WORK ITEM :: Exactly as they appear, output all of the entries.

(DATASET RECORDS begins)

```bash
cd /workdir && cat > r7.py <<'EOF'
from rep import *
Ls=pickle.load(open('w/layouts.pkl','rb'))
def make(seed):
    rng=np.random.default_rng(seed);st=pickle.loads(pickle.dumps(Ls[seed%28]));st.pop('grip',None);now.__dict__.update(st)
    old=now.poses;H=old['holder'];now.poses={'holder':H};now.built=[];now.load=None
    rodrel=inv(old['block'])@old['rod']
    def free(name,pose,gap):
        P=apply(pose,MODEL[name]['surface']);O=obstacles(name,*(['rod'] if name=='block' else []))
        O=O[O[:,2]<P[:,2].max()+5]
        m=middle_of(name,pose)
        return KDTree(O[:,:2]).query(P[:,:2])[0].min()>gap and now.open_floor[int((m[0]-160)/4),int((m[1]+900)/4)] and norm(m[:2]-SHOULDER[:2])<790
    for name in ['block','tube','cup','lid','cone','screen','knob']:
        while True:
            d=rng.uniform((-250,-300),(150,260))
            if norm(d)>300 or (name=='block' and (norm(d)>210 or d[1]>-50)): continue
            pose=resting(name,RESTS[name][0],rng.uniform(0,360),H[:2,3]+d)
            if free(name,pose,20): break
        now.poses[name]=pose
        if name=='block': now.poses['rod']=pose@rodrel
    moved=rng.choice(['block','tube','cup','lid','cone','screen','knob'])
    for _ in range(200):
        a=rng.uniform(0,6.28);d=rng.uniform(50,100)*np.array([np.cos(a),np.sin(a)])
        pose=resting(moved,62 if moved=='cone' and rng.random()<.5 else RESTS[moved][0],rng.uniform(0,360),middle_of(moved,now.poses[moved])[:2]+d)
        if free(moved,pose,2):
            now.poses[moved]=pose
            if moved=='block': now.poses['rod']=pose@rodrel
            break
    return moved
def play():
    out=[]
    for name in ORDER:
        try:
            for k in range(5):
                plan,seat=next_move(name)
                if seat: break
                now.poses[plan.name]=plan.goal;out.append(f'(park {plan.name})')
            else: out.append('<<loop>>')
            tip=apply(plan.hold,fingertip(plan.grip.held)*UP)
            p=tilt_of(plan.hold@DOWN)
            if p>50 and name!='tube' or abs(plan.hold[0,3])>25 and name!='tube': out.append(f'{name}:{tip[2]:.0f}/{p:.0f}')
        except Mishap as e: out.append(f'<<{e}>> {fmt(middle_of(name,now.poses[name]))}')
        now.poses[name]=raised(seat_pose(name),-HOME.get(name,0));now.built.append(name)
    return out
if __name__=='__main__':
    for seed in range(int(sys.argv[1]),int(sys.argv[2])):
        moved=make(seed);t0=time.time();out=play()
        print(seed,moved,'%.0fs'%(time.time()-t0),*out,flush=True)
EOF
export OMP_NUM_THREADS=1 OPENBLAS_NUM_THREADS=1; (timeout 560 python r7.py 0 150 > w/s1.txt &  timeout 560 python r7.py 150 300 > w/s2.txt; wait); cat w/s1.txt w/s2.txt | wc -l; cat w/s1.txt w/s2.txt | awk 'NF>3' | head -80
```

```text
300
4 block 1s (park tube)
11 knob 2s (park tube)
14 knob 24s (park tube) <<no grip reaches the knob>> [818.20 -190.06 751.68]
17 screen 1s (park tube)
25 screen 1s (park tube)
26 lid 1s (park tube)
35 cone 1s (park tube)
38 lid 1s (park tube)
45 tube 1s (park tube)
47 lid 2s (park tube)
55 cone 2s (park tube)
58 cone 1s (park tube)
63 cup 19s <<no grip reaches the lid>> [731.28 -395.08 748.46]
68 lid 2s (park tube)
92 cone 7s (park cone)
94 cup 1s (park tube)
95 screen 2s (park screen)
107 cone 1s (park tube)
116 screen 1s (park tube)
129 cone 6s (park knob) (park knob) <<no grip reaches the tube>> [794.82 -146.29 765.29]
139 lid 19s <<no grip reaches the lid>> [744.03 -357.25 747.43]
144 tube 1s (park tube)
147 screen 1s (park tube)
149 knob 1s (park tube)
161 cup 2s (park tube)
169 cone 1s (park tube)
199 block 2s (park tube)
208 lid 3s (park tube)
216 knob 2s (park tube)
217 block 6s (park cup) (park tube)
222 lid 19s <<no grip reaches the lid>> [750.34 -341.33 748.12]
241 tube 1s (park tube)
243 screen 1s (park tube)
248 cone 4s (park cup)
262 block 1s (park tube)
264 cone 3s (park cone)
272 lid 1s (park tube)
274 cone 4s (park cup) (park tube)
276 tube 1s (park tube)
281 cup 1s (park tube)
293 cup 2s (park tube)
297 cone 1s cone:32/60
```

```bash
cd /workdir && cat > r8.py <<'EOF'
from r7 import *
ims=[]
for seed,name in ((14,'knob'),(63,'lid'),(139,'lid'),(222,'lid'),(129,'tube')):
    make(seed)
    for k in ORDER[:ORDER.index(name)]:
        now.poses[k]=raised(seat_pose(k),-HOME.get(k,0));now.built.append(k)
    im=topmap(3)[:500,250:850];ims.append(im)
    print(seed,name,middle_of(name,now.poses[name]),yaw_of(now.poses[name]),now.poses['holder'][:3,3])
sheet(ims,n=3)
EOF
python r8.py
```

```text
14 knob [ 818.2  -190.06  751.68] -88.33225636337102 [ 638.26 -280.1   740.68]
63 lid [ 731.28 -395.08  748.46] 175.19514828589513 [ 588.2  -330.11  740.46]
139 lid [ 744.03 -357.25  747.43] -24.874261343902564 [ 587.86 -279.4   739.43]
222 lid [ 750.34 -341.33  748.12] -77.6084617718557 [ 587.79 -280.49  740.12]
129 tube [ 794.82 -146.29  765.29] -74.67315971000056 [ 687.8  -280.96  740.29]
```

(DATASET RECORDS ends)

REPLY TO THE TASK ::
```bash
cd /workdir && cat > r7.py <<'EOF'
from rep import *
Ls=pickle.load(open('w/layouts.pkl','rb'))
def make(seed):
    rng=np.random.default_rng(seed);st=pickle.loads(pickle.dumps(Ls[seed%28]));st.pop('grip',None);now.__dict__.update(st)
    old=now.poses;H=old['holder'];now.poses={'holder':H};now.built=[];now.load=None
    rodrel=inv(old['block'])@old['rod']
    def free(name,pose,gap):
        P=apply(pose,MODEL[name]['surface']);O=obstacles(name,*(['rod'] if name=='block' else []))
        O=O[O[:,2]<P[:,2].max()+5]
        m=middle_of(name,pose)
        return KDTree(O[:,:2]).query(P[:,:2])[0].min()>gap and now.open_floor[int((m[0]-160)/4),int((m[1]+900)/4)] and norm(m[:2]-SHOULDER[:2])<790
    for name in ['block','tube','cup','lid','cone','screen','knob']:
        while True:
            d=rng.uniform((-250,-300),(150,260))
            if norm(d)>300 or (name=='block' and (norm(d)>210 or d[1]>-50)): continue
            pose=resting(name,RESTS[name][0],rng.uniform(0,360),H[:2,3]+d)
            if free(name,pose,20): break
        now.poses[name]=pose
        if name=='block': now.poses['rod']=pose@rodrel
    moved=rng.choice(['block','tube','cup','lid','cone','screen','knob'])
    for _ in range(200):
        a=rng.uniform(0,6.28);d=rng.uniform(50,100)*np.array([np.cos(a),np.sin(a)])
        pose=resting(moved,62 if moved=='cone' and rng.random()<.5 else RESTS[moved][0],rng.uniform(0,360),middle_of(moved,now.poses[moved])[:2]+d)
        if free(moved,pose,2):
            now.poses[moved]=pose
            if moved=='block': now.poses['rod']=pose@rodrel
            break
    return moved
def play():
    out=[]
    for name in ORDER:
        try:
            for k in range(5):
                plan,seat=next_move(name)
                if seat: break
                now.poses[plan.name]=plan.goal;out.append(f'(park {plan.name})')
            else: out.append('<<loop>>')
            tip=apply(plan.hold,fingertip(plan.grip.held)*UP)
            p=tilt_of(plan.hold@DOWN)
            if p>50 and name!='tube' or abs(plan.hold[0,3])>25 and name!='tube': out.append(f'{name}:{tip[2]:.0f}/{p:.0f}')
        except Mishap as e: out.append(f'<<{e}>> {fmt(middle_of(name,now.poses[name]))}')
        now.poses[name]=raised(seat_pose(name),-HOME.get(name,0));now.built.append(name)
    return out
if __name__=='__main__':
    for seed in range(int(sys.argv[1]),int(sys.argv[2])):
        moved=make(seed);t0=time.time();out=play()
        print(seed,moved,'%.0fs'%(time.time()-t0),*out,flush=True)
EOF
export OMP_NUM_THREADS=1 OPENBLAS_NUM_THREADS=1; (timeout 560 python r7.py 0 150 > w/s1.txt &  timeout 560 python r7.py 150 300 > w/s2.txt; wait); cat w/s1.txt w/s2.txt | wc -l; cat w/s1.txt w/s2.txt | awk 'NF>3' | head -80
```

```text
300
4 block 1s (park tube)
11 knob 2s (park tube)
14 knob 24s (park tube) <<no grip reaches the knob>> [818.20 -190.06 751.68]
17 screen 1s (park tube)
25 screen 1s (park tube)
26 lid 1s (park tube)
35 cone 1s (park tube)
38 lid 1s (park tube)
45 tube 1s (park tube)
47 lid 2s (park tube)
55 cone 2s (park tube)
58 cone 1s (park tube)
63 cup 19s <<no grip reaches the lid>> [731.28 -395.08 748.46]
68 lid 2s (park tube)
92 cone 7s (park cone)
94 cup 1s (park tube)
95 screen 2s (park screen)
107 cone 1s (park tube)
116 screen 1s (park tube)
129 cone 6s (park knob) (park knob) <<no grip reaches the tube>> [794.82 -146.29 765.29]
139 lid 19s <<no grip reaches the lid>> [744.03 -357.25 747.43]
144 tube 1s (park tube)
147 screen 1s (park tube)
149 knob 1s (park tube)
161 cup 2s (park tube)
169 cone 1s (park tube)
199 block 2s (park tube)
208 lid 3s (park tube)
216 knob 2s (park tube)
217 block 6s (park cup) (park tube)
222 lid 19s <<no grip reaches the lid>> [750.34 -341.33 748.12]
241 tube 1s (park tube)
243 screen 1s (park tube)
248 cone 4s (park cup)
262 block 1s (park tube)
264 cone 3s (park cone)
272 lid 1s (park tube)
274 cone 4s (park cup) (park tube)
276 tube 1s (park tube)
281 cup 1s (park tube)
293 cup 2s (park tube)
297 cone 1s cone:32/60
```

```bash
cd /workdir && cat > r8.py <<'EOF'
from r7 import *
ims=[]
for seed,name in ((14,'knob'),(63,'lid'),(139,'lid'),(222,'lid'),(129,'tube')):
    make(seed)
    for k in ORDER[:ORDER.index(name)]:
        now.poses[k]=raised(seat_pose(k),-HOME.get(k,0));now.built.append(k)
    im=topmap(3)[:500,250:850];ims.append(im)
    print(seed,name,middle_of(name,now.poses[name]),yaw_of(now.poses[name]),now.poses['holder'][:3,3])
sheet(ims,n=3)
EOF
python r8.py
```

```text
14 knob [ 818.2  -190.06  751.68] -88.33225636337102 [ 638.26 -280.1   740.68]
63 lid [ 731.28 -395.08  748.46] 175.19514828589513 [ 588.2  -330.11  740.46]
139 lid [ 744.03 -357.25  747.43] -24.874261343902564 [ 587.86 -279.4   739.43]
222 lid [ 750.34 -341.33  748.12] -77.6084617718557 [ 587.79 -280.49  740.12]
129 tube [ 794.82 -146.29  765.29] -74.67315971000056 [ 687.8  -280.96  740.29]
```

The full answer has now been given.